Le réalisateur et scénariste ouvre son film en 2005, sur fond de révolte et de heurts entre les deux communautés. Les protagonistes impliquées dans le nœud cornélien qu’il met en place sont deux femmes : Mona (Eiman Yousif), bourgeoise du nord et musulmane, mariée à un homme, Akram (Nazar Gomaa), dont elle n’a pas d’enfant ; et la Julia éponyme (Siran Riak), femme du sud, pauvre, chrétienne, et qui a un enfant, Daniel (Louis Daniel Ding puis Stephanos James Peter), de son mari, Majier (Ger Duany). Pour expier un crime de sang, et peu à peu pour des raisons de plus en plus multiples et complexes, la première recueillera chez elle la seconde, avec son enfant, sous le prétexte de la prendre à son service. Et la seconde taira longtemps - pour quelles raisons…? - ce que, pourtant, elle n’a pas tardé à comprendre…

Comment accueillir chez soi celle qui, toutefois, pourrait vouloir votre mort ? Comment pardonner à celle qui vous a meurtri le plus profondément possible ? Ces questions vont se trouver explorées, fouillées, à travers la riche amitié qui va finir par unir ces deux femmes et l’instinctive sympathie qui les a d’emblée gardées de se dresser l’une contre l’autre. Jusqu’à ce que le passé resurgisse, avec toute la violence qui était restée bien enclose en son sein.

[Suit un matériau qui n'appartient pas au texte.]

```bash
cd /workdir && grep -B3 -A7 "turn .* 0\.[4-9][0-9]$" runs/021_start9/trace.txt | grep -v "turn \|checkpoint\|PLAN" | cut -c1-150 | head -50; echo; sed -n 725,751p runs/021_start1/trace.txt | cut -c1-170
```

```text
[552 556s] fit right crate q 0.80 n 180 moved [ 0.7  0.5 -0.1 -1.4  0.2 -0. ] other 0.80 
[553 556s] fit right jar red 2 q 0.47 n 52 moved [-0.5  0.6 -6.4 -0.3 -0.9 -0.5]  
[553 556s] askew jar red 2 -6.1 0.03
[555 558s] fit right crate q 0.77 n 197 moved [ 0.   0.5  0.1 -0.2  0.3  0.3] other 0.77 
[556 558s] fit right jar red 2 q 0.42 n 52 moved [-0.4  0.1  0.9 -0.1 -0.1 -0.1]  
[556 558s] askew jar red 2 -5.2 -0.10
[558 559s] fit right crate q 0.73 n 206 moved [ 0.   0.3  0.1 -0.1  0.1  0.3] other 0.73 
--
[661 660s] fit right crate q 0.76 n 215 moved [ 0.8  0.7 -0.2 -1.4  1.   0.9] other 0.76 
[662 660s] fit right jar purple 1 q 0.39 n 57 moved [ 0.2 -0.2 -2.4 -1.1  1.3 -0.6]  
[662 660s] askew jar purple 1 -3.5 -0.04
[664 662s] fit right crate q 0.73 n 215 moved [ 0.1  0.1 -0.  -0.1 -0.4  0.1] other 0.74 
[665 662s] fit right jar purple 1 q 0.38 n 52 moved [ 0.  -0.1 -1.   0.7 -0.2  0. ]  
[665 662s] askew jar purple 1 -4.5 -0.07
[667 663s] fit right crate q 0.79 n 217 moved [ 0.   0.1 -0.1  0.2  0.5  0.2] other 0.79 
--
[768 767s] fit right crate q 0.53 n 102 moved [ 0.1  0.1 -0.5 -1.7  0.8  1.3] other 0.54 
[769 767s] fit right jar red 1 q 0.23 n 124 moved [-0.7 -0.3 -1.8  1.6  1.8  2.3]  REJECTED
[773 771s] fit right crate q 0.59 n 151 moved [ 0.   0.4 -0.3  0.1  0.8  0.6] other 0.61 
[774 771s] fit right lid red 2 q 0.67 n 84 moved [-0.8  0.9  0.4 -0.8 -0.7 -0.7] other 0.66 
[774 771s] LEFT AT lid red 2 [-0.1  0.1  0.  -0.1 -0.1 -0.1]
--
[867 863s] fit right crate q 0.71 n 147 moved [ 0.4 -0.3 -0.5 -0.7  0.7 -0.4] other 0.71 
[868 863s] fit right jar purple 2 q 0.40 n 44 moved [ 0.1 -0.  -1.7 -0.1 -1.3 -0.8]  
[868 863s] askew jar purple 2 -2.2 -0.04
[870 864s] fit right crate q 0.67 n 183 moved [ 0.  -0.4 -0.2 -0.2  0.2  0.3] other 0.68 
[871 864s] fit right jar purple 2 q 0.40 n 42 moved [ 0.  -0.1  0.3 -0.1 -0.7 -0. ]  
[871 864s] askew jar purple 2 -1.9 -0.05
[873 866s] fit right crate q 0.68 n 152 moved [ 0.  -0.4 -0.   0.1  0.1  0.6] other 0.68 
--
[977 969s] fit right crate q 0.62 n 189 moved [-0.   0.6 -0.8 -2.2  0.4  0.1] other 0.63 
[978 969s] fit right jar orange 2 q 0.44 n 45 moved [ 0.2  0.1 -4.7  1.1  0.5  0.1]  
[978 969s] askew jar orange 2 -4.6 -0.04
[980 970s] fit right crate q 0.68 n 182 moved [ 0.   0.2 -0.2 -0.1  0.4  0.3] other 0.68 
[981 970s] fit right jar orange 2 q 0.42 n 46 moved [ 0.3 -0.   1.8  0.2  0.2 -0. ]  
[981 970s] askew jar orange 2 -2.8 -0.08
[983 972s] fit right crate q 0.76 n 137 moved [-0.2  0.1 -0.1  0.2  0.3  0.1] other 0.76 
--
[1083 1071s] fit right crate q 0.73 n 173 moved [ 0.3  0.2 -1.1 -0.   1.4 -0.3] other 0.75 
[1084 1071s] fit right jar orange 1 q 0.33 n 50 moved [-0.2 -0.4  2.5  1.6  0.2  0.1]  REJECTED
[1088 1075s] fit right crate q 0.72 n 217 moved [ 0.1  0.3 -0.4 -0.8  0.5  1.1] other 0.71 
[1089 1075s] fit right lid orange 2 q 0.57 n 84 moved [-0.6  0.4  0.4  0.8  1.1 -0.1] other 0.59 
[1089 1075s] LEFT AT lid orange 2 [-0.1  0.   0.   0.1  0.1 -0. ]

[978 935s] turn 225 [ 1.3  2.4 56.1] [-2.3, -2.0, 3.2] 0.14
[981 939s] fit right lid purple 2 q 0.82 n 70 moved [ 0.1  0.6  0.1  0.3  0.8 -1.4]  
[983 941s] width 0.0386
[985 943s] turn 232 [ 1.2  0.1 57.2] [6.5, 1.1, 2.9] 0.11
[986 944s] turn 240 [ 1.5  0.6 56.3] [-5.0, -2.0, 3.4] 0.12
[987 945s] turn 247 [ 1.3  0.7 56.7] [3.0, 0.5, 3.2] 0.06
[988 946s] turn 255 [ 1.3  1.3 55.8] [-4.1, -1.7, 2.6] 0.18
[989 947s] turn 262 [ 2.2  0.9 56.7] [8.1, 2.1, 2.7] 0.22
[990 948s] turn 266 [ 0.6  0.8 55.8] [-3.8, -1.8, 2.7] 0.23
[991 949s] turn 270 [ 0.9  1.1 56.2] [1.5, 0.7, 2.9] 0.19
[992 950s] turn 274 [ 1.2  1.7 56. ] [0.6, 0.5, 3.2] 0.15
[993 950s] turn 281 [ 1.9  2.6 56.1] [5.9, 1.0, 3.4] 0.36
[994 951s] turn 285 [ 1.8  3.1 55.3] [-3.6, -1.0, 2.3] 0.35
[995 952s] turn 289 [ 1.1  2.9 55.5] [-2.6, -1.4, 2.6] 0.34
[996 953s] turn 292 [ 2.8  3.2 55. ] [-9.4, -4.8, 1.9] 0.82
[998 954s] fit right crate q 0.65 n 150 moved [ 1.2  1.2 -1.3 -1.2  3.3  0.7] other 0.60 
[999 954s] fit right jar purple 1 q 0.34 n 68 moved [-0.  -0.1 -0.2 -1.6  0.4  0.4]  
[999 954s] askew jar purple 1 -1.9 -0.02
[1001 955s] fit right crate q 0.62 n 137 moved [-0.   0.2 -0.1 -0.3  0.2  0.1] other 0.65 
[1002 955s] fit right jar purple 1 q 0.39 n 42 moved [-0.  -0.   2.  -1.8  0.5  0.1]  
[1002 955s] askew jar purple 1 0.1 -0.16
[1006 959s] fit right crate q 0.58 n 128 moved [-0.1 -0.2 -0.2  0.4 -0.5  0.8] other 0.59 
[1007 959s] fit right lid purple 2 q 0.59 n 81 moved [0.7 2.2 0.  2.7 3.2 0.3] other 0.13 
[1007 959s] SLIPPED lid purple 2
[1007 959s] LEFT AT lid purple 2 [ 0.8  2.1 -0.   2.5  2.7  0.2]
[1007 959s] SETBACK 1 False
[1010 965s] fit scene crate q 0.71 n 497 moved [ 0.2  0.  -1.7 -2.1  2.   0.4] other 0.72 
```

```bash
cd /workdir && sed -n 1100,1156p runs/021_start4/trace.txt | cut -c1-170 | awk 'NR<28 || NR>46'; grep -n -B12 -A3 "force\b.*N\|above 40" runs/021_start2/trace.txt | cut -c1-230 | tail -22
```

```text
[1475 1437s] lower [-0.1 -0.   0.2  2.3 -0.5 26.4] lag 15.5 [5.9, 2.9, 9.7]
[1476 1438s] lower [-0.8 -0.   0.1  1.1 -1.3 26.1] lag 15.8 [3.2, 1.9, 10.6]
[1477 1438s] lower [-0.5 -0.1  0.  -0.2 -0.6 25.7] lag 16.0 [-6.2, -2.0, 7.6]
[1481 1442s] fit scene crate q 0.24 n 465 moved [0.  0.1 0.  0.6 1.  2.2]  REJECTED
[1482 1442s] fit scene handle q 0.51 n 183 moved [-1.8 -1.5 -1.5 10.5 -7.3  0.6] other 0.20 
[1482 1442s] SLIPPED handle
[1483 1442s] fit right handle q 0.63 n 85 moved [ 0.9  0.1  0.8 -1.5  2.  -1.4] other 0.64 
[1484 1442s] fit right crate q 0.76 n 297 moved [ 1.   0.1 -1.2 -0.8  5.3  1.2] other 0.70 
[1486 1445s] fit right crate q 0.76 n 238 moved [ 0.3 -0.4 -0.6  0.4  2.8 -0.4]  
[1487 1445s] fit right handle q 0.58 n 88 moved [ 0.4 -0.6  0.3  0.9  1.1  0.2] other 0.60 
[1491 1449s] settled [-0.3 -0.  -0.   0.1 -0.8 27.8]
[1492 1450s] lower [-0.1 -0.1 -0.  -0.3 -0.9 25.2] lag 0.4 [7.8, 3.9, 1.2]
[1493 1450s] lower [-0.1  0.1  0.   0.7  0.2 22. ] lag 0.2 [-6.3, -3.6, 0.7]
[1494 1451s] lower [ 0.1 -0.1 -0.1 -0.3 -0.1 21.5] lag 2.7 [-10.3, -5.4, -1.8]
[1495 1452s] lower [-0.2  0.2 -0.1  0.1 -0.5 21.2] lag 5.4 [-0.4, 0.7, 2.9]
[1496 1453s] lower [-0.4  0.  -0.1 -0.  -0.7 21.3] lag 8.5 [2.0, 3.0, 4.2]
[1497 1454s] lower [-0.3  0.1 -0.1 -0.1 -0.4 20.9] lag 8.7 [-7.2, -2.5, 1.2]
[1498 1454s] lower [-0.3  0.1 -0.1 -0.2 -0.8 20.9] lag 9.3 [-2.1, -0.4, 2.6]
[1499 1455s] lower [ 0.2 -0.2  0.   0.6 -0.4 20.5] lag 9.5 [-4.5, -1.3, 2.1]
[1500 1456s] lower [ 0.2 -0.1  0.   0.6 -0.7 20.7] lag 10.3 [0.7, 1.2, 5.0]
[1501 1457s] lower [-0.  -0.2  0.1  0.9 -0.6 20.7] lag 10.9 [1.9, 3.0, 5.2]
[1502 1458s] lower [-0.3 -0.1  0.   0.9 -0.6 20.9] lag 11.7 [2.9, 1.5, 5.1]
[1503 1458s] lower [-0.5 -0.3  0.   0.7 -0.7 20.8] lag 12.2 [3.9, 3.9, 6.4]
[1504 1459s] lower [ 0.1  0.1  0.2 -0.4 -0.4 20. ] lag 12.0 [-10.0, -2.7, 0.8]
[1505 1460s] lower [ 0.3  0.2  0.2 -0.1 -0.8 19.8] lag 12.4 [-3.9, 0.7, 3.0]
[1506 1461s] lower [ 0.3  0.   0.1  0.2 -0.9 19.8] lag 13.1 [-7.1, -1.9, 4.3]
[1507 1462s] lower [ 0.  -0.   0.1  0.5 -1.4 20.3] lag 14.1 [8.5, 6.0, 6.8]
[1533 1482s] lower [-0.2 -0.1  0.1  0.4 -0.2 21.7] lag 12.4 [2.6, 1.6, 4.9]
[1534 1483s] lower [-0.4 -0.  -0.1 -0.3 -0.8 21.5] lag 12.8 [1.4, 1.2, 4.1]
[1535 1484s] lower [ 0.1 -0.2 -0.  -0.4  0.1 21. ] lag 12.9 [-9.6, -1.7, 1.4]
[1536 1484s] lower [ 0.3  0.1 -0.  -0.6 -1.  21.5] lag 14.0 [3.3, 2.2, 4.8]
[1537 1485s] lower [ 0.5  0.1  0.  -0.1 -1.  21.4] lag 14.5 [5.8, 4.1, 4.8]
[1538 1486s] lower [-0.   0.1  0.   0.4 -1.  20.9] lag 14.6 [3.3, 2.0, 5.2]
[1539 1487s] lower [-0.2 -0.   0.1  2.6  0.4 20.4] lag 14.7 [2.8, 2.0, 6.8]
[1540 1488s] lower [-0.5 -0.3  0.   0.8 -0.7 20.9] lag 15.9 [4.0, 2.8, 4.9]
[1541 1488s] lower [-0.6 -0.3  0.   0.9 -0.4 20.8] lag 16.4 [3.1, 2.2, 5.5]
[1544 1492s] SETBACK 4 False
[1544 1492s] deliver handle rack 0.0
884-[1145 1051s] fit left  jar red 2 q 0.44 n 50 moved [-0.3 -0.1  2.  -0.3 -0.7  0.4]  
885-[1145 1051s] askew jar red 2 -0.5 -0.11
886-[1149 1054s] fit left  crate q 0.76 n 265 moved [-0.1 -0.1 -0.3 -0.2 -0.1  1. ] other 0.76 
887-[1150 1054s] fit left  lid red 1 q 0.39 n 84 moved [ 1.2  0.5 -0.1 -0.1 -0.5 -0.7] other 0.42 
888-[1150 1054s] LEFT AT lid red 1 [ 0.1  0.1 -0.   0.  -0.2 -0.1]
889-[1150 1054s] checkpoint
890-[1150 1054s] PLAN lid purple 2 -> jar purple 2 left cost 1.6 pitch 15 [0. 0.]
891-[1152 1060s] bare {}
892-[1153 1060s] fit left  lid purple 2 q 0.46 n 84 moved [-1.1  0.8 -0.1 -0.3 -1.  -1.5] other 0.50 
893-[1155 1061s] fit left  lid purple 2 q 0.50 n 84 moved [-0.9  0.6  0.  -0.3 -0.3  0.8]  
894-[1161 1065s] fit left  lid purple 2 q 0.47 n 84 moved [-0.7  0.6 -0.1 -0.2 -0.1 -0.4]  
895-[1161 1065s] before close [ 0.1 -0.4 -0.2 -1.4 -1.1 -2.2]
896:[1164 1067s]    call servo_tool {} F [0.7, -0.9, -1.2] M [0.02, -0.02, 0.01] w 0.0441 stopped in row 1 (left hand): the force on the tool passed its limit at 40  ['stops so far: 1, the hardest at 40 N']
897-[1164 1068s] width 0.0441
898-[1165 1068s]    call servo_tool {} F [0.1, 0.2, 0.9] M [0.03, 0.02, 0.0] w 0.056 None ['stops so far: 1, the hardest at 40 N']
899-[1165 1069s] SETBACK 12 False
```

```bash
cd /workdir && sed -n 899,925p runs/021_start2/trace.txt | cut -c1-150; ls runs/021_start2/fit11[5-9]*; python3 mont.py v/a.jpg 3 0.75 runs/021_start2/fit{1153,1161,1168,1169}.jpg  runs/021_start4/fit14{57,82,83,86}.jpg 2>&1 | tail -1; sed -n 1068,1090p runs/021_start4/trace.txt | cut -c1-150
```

Produit par Amjad Abu Alala, le réalisateur du très intéressant Tu mourras à vingt ans (2020), Mohamed Kordofani signe là une œuvre résolument féministe, tant la violence et une fierté meurtrière semblent inéluctablement ancrées dans l’univers masculin, alors que la subtilité, l’empathie, l’aptitude à aller au-delà du conflit apparaissent comme l’apanage des femmes. Seul un homme pouvait se permettre un tel manichéisme, qui, dans son regard devient élégant, alors que, émanant d’une femme, il aurait paru caricatural. Tant il est vrai que le plaidoyer pro domo manque de savoir-vivre, sauf lorsqu’il s’agit véritablement de perforer la membrane d’un silence…

Bien que situé en plein continent africain, ce long-métrage d’une durée de deux heures est d’une facture à l’occidentale, visant un public large, y compris dans son propre pays. L’image de Pierre de Villiers est précise, esthétique, soulignant le contraste entre les extérieurs dévorés de soleil et les intérieurs tamisés, plongés dans une pénombre protectrice. Bien que suivant au plus près les émotions des personnages et les non-dits, la caméra se tient toujours à une distance respectueuse, dans une forme de non-violence, de non-intrusion et de profond respect de l’autre. Car c’est avant tout d’un tel message que le réalisateur-scénariste se veut porteur, appelant au retour d’un esprit de paix dans son pays, et porté par la très belle musique de Mazin Hamid. 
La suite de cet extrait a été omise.